Gen. Adnan believes that defeating terrorists requires multiple efforts that transcend special forces, encompassing conventional military units, the civilian security sector, allied forces and society at large.

He believes it is the duty of every Muslim nation to develop plans to counter extremist ideology, clarifying the true nature of Islam to deprive Daesh of recruits misled by its lies.

“We are not working on the military objectives only; we are working on social media to educate the youth and counter extremism through a national plan,” he said. “Modern war no longer uses only conventional forces and weapons. This is a new kind of war that deals with ideology. There is a race between good and evil to win the hearts of the populace.”

This new kind of war also requires international partnerships united against terrorism, the general said. His dream is to create a global network of special operations troops that share the same doctrine and training. They would operate together not just during training exercises but on the battlefield as well. Key to that effort is a system of information sharing.

“As we all know, terrorist organizations across the world share ideology and enjoy cooperation and support among themselves. When evil unites, good must unite to defeat it. Our goal is to bind all efforts of the world’s special operations forces to work in the same direction to set back terrorism,” Gen. Adnan said.

The most pressing concern of Jordanian forces is guarding the kingdom, particularly the volatile northern border it shares with Syria. The general quoted King Abdullah’s concern about the need for special forces to play both a strategic and tactical role in areas favored by terrorists.
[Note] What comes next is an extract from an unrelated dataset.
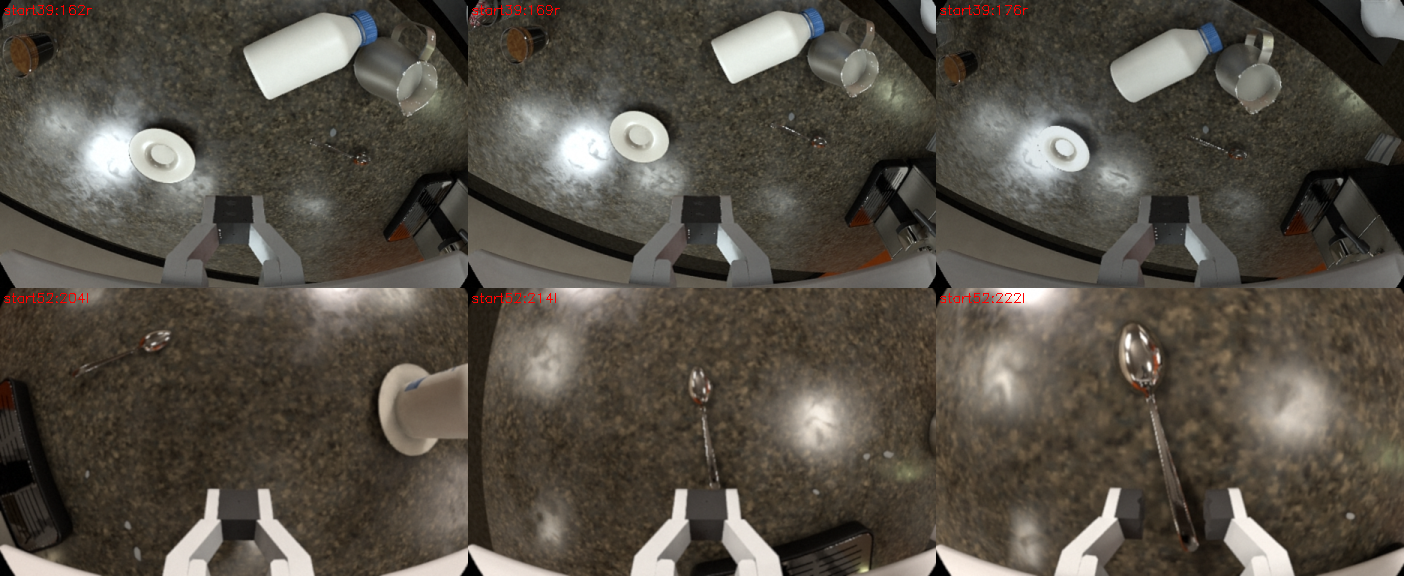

“I have units stationed there and work daily with border forces. We help our brothers, the Syrian refugees, as they cross the border and head toward the refugee camps. At the same time we act as a rapid response force and engage the smugglers and drug traffickers who attempt to cross our borders,” the general said.

“We also have an emergency unit ready to deploy, whether it’s defending the integrity of the kingdom or deploying anywhere in the world where our leadership identifies a target that’s essential for our security and interests.”